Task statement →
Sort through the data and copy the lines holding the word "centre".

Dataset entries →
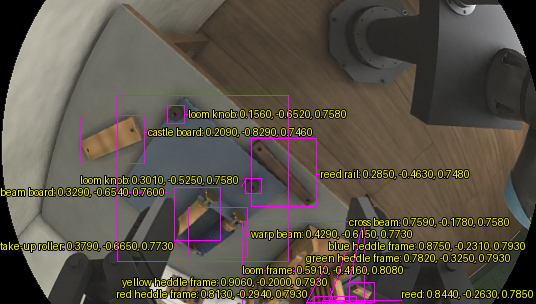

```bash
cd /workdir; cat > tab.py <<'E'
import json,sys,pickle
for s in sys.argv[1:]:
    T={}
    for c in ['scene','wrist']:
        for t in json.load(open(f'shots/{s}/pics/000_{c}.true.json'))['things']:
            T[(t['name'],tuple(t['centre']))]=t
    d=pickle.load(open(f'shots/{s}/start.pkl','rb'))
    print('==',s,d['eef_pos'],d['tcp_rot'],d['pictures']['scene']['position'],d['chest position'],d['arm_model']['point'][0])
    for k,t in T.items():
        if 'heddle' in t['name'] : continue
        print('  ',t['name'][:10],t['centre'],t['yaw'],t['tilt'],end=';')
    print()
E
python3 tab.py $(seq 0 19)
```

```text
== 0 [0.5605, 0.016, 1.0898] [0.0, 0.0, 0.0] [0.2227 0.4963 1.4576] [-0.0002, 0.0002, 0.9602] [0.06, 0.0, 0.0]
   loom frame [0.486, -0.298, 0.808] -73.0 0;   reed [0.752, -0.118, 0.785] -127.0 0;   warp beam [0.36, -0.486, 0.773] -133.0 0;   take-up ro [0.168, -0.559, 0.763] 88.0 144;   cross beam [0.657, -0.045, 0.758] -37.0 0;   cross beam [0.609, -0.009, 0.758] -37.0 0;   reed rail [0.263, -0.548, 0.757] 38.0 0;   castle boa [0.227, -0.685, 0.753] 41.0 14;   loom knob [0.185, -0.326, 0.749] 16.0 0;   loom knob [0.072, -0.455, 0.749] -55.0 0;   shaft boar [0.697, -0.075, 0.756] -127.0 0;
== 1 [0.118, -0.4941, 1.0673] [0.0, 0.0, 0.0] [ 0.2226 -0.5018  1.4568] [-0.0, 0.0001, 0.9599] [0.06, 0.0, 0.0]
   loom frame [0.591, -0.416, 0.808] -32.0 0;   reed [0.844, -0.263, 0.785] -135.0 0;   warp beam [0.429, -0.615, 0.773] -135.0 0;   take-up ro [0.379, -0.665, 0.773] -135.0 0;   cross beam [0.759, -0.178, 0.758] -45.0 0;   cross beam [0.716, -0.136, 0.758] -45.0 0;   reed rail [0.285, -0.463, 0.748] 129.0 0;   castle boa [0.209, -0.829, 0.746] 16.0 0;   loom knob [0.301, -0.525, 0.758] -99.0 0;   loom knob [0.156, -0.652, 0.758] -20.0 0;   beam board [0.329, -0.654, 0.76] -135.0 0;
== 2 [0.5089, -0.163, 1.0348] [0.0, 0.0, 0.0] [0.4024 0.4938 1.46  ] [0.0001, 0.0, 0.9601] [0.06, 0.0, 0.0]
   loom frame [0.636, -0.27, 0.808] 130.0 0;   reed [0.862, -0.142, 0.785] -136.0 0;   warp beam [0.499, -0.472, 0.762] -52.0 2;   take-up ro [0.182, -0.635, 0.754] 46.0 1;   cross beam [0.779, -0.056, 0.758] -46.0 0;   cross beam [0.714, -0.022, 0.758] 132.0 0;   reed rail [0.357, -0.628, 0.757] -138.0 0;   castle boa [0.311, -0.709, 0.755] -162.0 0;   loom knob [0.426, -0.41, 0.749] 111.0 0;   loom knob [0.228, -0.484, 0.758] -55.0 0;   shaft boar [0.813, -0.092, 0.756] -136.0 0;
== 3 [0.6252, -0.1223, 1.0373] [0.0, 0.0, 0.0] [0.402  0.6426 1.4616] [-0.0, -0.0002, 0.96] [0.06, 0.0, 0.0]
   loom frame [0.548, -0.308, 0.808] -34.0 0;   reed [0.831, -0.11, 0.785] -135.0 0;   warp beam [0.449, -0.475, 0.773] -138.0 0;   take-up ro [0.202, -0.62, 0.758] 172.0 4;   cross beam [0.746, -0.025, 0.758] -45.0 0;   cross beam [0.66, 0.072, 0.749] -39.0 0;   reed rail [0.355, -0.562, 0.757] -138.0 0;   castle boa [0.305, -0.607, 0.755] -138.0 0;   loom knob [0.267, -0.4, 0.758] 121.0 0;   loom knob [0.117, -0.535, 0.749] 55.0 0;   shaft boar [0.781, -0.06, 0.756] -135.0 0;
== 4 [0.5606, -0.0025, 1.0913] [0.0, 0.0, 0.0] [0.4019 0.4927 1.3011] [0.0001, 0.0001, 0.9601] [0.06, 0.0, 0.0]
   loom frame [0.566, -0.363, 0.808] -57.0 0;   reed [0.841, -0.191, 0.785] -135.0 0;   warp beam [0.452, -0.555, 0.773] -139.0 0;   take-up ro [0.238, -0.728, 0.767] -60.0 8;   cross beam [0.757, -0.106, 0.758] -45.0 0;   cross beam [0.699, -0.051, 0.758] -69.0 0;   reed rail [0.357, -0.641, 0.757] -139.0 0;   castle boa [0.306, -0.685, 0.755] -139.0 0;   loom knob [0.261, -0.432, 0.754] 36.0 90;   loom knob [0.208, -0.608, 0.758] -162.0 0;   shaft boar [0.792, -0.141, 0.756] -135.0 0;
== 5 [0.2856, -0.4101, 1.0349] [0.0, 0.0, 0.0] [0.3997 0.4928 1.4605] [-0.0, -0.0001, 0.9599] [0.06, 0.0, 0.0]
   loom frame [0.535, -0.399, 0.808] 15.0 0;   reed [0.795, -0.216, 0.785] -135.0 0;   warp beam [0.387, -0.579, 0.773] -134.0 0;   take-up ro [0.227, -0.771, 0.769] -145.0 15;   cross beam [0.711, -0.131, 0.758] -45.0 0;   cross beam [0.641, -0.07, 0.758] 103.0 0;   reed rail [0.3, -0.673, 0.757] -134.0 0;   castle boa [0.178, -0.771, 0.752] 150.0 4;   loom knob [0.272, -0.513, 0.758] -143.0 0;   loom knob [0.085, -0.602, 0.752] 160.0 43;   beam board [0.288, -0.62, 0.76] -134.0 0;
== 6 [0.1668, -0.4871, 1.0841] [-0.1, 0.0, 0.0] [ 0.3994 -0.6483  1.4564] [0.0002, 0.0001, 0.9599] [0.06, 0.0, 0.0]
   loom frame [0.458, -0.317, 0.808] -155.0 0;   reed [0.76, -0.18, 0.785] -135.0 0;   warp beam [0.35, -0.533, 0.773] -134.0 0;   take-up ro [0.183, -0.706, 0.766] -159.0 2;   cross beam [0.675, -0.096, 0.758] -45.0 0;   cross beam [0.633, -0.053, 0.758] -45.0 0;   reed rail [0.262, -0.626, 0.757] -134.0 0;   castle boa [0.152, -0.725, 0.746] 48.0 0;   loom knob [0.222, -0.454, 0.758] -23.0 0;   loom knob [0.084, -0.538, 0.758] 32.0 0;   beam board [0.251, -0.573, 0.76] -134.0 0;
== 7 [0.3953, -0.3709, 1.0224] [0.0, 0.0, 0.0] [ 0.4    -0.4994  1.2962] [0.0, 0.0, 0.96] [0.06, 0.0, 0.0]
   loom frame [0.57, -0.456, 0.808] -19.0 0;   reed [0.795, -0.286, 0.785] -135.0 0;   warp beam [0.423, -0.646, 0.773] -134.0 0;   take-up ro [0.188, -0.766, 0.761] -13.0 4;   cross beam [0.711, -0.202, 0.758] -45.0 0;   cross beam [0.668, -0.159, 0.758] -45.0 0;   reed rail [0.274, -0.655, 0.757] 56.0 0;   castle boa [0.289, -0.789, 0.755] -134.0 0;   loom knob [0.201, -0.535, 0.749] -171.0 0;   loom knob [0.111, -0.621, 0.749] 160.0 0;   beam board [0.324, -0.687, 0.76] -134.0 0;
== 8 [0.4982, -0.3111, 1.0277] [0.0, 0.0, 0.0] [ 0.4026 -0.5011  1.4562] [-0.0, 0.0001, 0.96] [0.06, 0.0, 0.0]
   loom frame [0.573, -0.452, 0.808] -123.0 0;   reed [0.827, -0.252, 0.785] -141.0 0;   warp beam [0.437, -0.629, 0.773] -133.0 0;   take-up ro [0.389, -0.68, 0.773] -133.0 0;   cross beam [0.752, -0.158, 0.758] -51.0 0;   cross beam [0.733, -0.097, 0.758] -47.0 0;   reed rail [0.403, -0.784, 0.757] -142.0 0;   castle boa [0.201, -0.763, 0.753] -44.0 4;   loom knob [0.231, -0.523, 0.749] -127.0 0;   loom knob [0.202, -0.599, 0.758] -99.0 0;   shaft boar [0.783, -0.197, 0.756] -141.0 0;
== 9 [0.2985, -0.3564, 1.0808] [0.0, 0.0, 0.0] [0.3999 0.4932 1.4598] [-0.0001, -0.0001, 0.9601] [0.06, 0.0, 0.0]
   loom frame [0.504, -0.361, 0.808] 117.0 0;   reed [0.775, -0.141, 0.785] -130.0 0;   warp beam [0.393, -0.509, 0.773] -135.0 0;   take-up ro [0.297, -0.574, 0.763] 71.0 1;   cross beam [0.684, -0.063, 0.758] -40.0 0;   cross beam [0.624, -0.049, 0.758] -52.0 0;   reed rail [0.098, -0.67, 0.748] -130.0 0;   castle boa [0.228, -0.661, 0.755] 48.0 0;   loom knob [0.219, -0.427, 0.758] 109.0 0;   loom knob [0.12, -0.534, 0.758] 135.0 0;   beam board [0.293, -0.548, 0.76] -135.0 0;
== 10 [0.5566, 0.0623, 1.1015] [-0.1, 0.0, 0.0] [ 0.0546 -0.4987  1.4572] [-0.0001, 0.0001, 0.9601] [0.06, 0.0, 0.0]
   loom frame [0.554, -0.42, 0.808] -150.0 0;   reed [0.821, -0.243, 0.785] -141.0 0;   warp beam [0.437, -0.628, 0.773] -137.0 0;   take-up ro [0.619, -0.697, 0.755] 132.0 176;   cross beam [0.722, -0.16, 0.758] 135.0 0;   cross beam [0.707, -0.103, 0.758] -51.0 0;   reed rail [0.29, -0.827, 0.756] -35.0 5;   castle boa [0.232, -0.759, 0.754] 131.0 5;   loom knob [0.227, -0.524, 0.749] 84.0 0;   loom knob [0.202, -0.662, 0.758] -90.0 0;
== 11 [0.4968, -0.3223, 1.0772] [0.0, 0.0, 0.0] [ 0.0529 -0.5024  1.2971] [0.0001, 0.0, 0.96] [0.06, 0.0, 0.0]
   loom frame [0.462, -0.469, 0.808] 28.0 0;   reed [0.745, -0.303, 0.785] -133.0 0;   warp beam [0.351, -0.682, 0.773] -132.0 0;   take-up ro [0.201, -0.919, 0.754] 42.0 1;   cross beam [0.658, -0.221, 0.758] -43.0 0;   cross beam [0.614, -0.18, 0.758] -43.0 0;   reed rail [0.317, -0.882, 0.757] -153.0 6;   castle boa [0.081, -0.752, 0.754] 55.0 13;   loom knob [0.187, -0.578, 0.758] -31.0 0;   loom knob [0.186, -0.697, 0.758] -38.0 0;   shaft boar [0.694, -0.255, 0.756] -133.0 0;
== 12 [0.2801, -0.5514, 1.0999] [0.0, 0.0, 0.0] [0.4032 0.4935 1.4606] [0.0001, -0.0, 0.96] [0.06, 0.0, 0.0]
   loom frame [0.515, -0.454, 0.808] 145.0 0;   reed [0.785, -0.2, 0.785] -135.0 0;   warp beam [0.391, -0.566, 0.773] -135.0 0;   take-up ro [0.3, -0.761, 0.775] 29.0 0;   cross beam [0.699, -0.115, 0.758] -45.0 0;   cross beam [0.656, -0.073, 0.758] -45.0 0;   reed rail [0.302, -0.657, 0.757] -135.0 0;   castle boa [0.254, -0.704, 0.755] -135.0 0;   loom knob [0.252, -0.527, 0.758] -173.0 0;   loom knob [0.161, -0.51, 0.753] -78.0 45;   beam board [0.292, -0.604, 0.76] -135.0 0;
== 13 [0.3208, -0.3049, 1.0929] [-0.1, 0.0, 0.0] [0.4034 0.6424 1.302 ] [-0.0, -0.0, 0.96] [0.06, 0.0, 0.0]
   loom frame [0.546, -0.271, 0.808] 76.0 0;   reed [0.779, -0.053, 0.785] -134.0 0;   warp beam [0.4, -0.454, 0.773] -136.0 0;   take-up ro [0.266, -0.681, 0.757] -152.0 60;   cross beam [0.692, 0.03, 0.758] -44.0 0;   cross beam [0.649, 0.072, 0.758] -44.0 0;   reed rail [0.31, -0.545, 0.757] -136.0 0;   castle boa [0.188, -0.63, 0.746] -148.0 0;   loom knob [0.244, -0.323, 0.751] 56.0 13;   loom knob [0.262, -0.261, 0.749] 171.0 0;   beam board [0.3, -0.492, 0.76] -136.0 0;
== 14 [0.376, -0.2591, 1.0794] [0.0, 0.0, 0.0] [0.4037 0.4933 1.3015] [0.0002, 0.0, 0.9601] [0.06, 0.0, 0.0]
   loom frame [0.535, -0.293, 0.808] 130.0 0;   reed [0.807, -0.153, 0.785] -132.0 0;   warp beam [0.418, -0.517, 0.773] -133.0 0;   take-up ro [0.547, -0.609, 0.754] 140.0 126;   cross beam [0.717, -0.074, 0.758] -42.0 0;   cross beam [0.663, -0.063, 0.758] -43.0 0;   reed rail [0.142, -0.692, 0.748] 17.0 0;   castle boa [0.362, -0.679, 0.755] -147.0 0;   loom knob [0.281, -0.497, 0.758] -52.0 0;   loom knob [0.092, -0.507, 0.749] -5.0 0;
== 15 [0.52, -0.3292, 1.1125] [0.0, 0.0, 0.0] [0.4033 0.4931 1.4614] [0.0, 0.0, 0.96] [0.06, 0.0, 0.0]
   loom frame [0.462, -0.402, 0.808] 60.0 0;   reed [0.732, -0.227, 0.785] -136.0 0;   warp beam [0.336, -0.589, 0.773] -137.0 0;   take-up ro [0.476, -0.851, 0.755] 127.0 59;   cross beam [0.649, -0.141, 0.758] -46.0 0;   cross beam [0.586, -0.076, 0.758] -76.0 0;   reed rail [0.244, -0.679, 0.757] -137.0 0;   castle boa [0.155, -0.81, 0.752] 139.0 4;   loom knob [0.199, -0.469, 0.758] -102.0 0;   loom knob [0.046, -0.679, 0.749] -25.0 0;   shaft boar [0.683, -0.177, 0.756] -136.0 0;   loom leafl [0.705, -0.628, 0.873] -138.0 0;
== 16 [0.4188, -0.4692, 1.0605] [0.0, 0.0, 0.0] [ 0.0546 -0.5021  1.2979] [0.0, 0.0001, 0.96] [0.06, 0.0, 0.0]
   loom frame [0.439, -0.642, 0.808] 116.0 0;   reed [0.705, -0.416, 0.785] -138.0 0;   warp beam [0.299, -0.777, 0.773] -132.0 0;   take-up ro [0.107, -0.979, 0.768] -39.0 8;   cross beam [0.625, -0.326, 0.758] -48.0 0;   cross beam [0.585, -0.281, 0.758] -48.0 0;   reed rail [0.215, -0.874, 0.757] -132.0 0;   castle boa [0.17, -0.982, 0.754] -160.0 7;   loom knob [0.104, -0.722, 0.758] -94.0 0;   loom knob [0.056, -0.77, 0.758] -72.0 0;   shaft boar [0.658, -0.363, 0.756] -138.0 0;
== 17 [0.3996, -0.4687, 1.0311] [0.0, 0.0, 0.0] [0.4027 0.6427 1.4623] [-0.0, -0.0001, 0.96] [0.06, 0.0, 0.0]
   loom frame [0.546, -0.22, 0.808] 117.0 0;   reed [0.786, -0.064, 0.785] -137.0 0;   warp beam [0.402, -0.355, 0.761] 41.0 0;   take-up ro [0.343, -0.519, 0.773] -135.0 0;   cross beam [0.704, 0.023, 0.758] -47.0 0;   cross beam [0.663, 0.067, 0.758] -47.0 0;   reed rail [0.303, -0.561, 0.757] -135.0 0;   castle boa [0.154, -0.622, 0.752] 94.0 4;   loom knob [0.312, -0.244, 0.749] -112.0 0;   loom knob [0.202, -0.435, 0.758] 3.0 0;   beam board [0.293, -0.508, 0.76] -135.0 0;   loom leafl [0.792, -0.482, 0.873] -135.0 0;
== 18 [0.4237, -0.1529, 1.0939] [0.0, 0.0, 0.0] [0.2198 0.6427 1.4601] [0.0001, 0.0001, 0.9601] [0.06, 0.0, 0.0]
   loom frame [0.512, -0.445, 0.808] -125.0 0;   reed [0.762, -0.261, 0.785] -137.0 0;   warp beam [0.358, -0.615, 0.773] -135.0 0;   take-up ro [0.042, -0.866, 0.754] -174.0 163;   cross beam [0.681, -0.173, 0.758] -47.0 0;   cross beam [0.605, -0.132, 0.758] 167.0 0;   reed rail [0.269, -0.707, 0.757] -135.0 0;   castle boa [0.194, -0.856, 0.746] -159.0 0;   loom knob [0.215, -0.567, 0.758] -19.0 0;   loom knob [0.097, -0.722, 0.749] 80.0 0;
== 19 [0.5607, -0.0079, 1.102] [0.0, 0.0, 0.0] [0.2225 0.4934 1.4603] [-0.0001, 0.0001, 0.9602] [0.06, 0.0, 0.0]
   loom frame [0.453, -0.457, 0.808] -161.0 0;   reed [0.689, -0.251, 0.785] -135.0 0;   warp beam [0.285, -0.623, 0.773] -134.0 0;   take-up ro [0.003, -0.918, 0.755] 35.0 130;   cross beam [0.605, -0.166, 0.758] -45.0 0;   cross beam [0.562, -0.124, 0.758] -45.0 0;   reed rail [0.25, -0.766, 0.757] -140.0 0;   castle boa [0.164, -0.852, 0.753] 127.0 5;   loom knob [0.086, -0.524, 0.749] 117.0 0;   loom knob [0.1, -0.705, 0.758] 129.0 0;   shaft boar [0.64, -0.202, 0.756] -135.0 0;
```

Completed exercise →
            T[(t['name'],tuple(t['centre']))]=t
        print('  ',t['name'][:10],t['centre'],t['yaw'],t['tilt'],end=';')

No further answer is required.